Location (UCSC)Chr 6: 32.84 – 32.84 Mbn/a
PubMed search[2][3]
Wikidata
View/Edit HumanView/Edit Mouse

Proteasome subunit beta type-8 as known as 20S proteasome subunit beta-5i is a protein that in humans is encoded by the PSMB8 gene.[4][5][6] This protein is one of the 17 essential subunits (alpha subunits 1–7, constitutive beta subunits 1–7, and inducible subunits including beta1i, beta2i, beta5i) that contributes to the complete assembly of 20S proteasome complex. In particular, proteasome subunit beta type-5, along with other beta subunits, assemble into two heptameric rings and subsequently a proteolytic chamber for substrate degradation. This protein contains "Chymotrypsin-like" activity and is capable of cleaving after large hydrophobic residues of peptide.[7] The eukaryotic proteasome recognized degradable proteins, including damaged proteins for protein quality control purpose or key regulatory protein components for dynamic biological processes. The constitutive subunit beta1, beta2, and beta 5 (systematic nomenclature) can be replaced by their inducible counterparts beta1i, 2i, and 5i when cells are under the treatment of interferon-γ. The resulting proteasome complex becomes the so-called immunoproteasome.

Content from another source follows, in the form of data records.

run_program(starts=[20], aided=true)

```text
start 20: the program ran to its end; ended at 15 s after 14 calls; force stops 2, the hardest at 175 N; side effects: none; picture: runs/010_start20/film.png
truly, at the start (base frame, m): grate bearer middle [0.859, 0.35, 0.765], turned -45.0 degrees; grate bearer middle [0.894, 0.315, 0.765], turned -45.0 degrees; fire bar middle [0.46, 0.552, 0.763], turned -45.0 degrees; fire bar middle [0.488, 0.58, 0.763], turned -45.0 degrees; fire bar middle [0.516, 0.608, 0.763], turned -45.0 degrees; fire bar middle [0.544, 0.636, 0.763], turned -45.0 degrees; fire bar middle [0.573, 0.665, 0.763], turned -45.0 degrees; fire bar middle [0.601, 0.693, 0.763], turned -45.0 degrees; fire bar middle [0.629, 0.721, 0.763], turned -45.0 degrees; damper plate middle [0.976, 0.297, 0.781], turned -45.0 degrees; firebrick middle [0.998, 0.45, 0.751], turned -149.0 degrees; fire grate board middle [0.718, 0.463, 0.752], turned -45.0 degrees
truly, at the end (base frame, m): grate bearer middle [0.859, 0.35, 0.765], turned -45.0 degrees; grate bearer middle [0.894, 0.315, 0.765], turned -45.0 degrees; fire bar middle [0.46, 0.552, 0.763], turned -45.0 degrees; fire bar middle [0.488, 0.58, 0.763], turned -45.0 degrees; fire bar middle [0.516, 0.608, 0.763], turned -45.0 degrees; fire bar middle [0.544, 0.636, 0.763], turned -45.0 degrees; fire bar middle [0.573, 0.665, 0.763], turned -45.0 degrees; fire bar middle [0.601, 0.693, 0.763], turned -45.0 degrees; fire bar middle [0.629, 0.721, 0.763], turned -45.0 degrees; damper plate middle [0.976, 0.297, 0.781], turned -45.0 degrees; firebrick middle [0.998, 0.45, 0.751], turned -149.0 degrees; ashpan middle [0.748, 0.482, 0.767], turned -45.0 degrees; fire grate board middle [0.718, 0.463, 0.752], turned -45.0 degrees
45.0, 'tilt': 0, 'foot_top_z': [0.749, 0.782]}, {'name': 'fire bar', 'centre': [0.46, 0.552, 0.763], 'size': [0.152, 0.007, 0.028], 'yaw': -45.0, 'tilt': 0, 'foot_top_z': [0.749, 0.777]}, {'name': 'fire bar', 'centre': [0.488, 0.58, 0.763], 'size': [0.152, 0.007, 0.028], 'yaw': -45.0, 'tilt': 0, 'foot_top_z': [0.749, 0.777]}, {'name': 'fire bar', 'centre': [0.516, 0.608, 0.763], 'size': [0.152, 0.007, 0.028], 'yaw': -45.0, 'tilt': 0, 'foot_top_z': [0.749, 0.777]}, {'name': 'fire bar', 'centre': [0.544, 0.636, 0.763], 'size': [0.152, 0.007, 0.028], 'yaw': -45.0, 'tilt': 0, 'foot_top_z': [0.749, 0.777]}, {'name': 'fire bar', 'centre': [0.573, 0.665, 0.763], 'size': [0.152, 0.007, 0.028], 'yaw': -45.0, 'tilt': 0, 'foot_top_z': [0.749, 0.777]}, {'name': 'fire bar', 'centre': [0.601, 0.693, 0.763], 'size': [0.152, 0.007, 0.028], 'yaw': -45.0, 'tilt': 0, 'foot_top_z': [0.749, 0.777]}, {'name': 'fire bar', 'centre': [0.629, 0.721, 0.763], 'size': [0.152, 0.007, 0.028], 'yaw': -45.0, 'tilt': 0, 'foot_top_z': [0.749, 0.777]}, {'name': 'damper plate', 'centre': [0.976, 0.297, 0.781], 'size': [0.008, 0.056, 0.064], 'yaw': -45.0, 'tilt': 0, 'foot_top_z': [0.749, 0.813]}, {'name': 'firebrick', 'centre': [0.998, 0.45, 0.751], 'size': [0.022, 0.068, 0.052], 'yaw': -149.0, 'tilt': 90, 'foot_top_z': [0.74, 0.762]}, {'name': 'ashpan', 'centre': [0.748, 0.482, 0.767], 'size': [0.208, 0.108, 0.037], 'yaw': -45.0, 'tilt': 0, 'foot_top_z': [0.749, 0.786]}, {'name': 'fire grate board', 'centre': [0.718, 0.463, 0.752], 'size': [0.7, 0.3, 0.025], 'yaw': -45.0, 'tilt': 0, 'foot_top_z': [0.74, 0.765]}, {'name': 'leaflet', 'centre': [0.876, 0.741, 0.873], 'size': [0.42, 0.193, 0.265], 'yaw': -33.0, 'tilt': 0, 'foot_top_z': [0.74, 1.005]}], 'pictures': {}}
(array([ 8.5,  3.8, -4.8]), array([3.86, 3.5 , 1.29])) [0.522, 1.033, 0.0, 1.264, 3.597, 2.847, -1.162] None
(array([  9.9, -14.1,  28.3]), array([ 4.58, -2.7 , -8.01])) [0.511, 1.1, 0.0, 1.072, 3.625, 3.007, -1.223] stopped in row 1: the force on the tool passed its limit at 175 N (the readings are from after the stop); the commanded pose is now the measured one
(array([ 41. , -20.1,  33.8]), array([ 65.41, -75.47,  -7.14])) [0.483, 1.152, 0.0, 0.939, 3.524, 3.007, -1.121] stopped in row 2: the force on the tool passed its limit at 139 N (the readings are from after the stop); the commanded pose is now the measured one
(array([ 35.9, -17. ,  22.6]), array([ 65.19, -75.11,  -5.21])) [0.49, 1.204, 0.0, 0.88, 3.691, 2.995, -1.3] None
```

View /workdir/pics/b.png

An essential function of the modified proteasome complex, the immunoproteasome, is the processing of numerous MHC class-I restricted T cell epitopes.[8]

Structure

Gene

This gene encodes a member of the proteasome B-type family, also known as the T1B family, that is a 20S core beta subunit. This gene is located in the class II region of the MHC (major histocompatibility complex). Expression of this gene is induced by gamma interferon and this gene product replaces catalytic subunit 3 (proteasome beta 5 subunit) in the immunoproteasome. Proteolytic processing is required to generate a mature subunit. Two alternative transcripts encoding two isoforms have been identified; both isoforms are processed to yield the same mature subunit.[6] The human PSMB8 gene has 7 exons and locates at chromosome band 6p21.3.

Protein structure

The human protein proteasome subunit beta type-8 is 23 kDa in size and composed of 204 amino acids. The calculated theoretical pI of this protein is 7.59.

Complex assembly

The proteasome is a multicatalytic proteinase complex with a highly ordered 20S core structure. This barrel-shaped core structure is composed of 4 axially stacked rings of 28 non-identical subunits: the two end rings are each formed by 7 alpha subunits, and the two central rings are each formed by 7 beta subunits. Three beta subunits (beta1, beta2, beta5) each contains a proteolytic active site and has distinct substrate preferences. Proteasomes are distributed throughout eukaryotic cells at a high concentration and cleave peptides in an ATP/ubiquitin-dependent process in a non-lysosomal pathway.[9][10]

Function

Protein functions are supported by its tertiary structure and its interaction with associating partners. As one of 28 subunits of 20S proteasome, protein proteasome subunit beta type-2 contributes to form a proteolytic environment for substrate degradation. Evidences of the crystal structures of isolated 20S proteasome complex demonstrate that the two rings of beta subunits form a proteolytic chamber and maintain all their active sites of proteolysis within the chamber.[10] Concomitantly, the rings of alpha subunits form the entrance for substrates entering the proteolytic chamber. In an inactivated 20S proteasome complex, the gate into the internal proteolytic chamber are guarded by the N-terminal tails of specific alpha-subunit. This unique structure design prevents random encounter between proteolytic active sites and protein substrate, which makes protein degradation a well-regulated process.[11][12] 20S proteasome complex, by itself, is usually functionally inactive. The proteolytic capacity of 20S core particle (CP) can be activated when CP associates with one or two regulatory particles (RP) on one or both side of alpha rings. These regulatory particles include 19S proteasome complexes, 11S proteasome complex, etc. Following the CP-RP association, the confirmation of certain alpha subunits will change and consequently cause the opening of substrate entrance gate. Besides RPs, the 20S proteasomes can also be effectively activated by other mild chemical treatments, such as exposure to low levels of sodium dodecylsulfate (SDS) or NP-14.[12][13]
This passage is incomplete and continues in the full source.